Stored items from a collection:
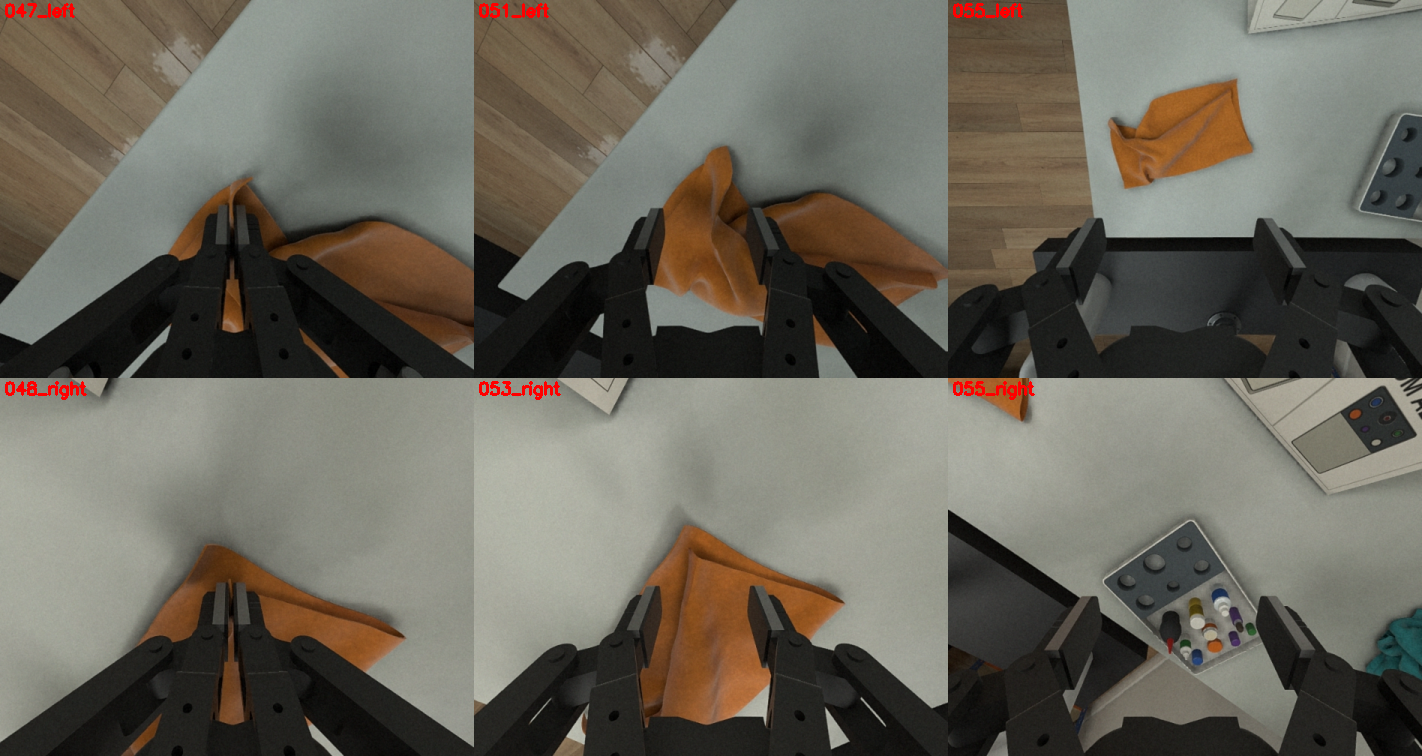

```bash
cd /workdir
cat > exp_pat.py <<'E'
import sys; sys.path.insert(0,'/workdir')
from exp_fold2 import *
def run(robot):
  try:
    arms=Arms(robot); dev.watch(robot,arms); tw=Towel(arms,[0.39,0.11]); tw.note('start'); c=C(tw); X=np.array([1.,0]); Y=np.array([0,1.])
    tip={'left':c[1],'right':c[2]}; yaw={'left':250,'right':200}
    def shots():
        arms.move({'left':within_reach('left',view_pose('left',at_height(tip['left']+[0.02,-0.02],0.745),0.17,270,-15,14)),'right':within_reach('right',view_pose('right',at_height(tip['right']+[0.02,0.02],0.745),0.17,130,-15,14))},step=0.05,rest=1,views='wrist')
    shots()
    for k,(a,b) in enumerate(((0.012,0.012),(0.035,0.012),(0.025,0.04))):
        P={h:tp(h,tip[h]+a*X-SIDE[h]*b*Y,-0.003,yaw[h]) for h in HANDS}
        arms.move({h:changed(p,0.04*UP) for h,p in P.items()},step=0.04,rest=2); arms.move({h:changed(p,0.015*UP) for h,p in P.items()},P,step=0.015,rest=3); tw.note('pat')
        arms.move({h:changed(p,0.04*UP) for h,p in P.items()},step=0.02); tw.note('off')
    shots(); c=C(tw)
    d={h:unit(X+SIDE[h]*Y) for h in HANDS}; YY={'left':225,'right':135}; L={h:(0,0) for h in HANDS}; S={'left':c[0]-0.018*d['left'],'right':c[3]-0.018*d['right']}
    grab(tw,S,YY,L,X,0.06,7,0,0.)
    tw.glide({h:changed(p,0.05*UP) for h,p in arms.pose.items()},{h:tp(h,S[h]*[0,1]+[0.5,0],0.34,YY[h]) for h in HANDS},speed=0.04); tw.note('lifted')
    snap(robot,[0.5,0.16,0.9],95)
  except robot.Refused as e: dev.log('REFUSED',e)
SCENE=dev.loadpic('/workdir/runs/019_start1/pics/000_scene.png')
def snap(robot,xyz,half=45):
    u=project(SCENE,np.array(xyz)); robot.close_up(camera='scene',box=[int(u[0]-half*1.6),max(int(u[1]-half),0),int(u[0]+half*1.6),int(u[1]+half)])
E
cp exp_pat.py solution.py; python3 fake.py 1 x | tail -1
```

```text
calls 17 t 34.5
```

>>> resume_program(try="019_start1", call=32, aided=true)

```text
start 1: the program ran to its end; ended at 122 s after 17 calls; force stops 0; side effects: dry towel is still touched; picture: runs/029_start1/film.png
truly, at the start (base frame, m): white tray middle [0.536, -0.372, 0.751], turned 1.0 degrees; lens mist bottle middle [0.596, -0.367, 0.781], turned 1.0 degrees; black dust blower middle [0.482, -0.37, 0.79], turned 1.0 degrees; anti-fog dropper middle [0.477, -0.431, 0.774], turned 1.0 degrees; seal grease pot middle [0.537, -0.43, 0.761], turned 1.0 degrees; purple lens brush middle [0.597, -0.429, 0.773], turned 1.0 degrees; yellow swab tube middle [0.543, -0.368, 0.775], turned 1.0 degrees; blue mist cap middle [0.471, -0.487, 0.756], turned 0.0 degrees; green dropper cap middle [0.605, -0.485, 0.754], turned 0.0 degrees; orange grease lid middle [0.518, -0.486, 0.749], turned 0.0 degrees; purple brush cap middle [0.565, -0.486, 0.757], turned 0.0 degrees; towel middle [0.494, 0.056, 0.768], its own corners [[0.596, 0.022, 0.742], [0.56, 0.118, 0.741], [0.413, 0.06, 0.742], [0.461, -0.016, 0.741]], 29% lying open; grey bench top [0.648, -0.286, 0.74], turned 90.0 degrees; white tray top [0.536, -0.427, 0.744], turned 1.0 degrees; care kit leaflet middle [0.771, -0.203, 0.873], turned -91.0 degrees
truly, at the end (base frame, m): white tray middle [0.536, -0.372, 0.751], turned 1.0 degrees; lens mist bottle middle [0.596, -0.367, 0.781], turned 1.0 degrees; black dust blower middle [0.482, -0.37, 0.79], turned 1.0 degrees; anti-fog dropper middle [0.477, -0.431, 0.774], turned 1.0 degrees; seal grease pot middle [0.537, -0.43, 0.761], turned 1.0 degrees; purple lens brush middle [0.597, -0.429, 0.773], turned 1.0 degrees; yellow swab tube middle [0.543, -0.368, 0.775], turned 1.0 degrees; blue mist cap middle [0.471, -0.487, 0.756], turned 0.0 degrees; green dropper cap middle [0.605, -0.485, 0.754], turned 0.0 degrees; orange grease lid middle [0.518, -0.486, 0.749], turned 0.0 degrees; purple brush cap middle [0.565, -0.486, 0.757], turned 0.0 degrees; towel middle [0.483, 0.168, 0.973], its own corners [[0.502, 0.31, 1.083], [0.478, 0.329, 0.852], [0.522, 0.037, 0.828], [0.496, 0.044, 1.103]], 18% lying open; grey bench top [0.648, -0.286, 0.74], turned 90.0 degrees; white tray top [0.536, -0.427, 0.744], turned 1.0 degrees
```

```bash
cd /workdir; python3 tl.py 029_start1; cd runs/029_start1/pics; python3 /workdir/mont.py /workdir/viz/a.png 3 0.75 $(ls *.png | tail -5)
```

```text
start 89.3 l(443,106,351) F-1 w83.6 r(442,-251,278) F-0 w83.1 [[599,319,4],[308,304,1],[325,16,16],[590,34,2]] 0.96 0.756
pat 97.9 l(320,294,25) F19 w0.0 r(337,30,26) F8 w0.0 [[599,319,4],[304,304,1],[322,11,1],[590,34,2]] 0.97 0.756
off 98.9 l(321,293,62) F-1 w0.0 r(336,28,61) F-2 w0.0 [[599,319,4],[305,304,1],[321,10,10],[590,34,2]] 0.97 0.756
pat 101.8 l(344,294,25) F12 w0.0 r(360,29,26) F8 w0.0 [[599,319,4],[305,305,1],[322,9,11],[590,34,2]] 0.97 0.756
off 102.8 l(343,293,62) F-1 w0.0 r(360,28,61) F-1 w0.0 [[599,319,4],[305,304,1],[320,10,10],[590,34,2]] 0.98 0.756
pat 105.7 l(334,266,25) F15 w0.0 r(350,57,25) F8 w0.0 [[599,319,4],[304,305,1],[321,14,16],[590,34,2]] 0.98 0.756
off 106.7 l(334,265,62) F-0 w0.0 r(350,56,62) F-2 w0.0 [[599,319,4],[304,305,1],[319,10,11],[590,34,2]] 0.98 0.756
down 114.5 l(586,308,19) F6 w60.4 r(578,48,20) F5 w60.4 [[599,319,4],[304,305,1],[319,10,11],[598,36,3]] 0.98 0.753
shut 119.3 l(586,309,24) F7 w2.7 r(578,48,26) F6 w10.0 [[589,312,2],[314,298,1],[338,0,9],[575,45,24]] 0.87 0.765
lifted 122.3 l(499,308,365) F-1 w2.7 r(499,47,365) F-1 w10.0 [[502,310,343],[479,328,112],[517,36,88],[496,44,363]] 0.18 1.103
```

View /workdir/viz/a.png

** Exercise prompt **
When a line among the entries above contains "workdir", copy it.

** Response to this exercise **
cd /workdir
import sys; sys.path.insert(0,'/workdir')
SCENE=dev.loadpic('/workdir/runs/019_start1/pics/000_scene.png')
cd /workdir; python3 tl.py 029_start1; cd runs/029_start1/pics; python3 /workdir/mont.py /workdir/viz/a.png 3 0.75 $(ls *.png | tail -5)
View /workdir/viz/a.png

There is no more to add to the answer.